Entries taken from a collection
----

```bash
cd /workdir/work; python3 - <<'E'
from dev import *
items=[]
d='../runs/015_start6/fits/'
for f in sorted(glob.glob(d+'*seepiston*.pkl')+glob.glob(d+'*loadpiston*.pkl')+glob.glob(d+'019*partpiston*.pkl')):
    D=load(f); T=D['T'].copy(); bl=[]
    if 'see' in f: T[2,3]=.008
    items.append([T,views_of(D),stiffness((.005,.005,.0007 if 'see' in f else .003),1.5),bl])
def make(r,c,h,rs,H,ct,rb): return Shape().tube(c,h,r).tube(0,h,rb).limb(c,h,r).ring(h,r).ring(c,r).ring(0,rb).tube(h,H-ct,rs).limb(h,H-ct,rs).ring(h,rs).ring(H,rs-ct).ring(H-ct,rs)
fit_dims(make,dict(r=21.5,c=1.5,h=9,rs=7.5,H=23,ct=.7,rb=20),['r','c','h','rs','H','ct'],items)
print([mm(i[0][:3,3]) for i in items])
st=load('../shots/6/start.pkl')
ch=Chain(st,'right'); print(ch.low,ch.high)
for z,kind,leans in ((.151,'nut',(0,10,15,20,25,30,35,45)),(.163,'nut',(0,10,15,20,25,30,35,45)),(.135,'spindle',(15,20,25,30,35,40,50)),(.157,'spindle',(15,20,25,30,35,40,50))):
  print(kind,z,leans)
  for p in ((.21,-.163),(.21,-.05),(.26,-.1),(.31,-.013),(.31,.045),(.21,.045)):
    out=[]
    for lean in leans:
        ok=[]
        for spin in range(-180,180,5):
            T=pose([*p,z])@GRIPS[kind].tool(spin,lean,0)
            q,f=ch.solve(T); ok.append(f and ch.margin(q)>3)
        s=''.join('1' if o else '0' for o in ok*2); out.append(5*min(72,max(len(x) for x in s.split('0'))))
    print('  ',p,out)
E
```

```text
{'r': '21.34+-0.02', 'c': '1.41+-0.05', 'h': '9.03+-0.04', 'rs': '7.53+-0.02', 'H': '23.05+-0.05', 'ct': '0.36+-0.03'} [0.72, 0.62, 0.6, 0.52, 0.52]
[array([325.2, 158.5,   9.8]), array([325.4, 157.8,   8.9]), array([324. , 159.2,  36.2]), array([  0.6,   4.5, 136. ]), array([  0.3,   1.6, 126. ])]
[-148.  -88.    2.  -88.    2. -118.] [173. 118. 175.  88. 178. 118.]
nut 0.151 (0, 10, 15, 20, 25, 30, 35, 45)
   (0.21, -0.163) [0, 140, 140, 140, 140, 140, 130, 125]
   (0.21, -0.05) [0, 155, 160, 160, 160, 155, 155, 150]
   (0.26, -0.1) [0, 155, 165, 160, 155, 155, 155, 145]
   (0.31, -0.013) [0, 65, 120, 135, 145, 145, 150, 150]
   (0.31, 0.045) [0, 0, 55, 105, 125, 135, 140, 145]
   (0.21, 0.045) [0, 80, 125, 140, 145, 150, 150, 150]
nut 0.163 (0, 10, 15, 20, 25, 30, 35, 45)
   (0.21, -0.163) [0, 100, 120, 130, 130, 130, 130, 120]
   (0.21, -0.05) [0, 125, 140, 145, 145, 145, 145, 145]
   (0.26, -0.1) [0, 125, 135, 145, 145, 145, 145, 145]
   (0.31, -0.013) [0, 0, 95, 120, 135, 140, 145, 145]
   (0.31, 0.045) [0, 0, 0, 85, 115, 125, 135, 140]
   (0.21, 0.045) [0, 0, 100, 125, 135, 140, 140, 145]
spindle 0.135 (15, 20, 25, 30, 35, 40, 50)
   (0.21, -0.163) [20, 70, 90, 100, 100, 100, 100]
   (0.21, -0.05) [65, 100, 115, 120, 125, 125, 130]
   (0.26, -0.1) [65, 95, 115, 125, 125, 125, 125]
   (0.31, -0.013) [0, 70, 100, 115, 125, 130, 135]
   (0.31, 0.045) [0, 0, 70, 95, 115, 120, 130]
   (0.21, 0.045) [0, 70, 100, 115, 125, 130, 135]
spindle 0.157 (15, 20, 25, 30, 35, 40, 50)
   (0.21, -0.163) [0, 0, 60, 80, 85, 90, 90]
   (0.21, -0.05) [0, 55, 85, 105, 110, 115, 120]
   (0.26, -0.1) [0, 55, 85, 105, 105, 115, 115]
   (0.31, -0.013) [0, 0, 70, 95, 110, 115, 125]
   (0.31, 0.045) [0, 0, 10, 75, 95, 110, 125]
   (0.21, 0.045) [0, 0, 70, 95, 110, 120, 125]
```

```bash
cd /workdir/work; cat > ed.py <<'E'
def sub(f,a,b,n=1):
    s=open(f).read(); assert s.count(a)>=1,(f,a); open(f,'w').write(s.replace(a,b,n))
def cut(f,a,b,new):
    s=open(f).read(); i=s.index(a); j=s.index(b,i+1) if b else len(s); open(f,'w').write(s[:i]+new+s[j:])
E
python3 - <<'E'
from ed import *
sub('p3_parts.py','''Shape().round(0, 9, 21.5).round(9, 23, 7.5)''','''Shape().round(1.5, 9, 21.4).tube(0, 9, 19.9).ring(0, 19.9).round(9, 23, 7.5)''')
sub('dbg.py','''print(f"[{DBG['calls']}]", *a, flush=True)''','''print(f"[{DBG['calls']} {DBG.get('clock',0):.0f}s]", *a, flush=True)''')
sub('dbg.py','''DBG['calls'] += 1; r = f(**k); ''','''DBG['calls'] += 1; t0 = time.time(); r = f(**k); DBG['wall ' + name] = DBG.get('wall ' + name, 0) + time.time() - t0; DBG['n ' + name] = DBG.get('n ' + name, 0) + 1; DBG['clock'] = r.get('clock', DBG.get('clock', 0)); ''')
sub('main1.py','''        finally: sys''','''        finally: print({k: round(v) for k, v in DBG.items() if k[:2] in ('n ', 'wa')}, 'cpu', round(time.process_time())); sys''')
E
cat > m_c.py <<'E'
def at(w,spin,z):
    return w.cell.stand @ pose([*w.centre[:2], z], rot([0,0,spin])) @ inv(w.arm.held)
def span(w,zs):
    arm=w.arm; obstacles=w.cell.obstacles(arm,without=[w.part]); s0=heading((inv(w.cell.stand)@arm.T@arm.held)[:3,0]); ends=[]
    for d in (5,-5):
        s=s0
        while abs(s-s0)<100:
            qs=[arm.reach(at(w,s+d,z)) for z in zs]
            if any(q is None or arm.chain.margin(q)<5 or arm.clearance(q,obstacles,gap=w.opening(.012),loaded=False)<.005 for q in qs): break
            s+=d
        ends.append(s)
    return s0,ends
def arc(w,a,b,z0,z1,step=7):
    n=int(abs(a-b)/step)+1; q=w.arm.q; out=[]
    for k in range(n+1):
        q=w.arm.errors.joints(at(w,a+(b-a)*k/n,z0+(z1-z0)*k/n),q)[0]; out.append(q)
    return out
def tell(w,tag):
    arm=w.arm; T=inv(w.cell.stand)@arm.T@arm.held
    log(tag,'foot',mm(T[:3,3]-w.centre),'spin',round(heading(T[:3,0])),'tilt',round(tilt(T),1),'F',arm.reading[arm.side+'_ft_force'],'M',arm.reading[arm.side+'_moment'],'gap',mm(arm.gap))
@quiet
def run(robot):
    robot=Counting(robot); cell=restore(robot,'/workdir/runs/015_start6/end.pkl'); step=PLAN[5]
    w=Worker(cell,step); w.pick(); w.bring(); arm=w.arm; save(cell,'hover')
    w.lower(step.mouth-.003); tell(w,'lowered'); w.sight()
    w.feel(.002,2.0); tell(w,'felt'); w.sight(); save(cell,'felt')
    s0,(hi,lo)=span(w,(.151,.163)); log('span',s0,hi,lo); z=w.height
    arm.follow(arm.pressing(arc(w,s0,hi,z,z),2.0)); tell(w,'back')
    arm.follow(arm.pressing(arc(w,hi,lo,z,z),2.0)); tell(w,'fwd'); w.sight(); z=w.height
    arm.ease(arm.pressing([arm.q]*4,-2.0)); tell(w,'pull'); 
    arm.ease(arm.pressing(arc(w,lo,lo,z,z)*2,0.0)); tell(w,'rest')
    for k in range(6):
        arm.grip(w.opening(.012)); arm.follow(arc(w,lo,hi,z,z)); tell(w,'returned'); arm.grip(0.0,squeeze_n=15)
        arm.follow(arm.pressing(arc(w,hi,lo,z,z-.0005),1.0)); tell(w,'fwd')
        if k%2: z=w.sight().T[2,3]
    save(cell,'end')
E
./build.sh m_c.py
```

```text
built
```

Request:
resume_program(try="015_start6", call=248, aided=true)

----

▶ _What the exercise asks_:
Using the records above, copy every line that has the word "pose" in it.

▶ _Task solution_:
            T=pose([*p,z])@GRIPS[kind].tool(spin,lean,0)
    return w.cell.stand @ pose([*w.centre[:2], z], rot([0,0,spin])) @ inv(w.arm.held)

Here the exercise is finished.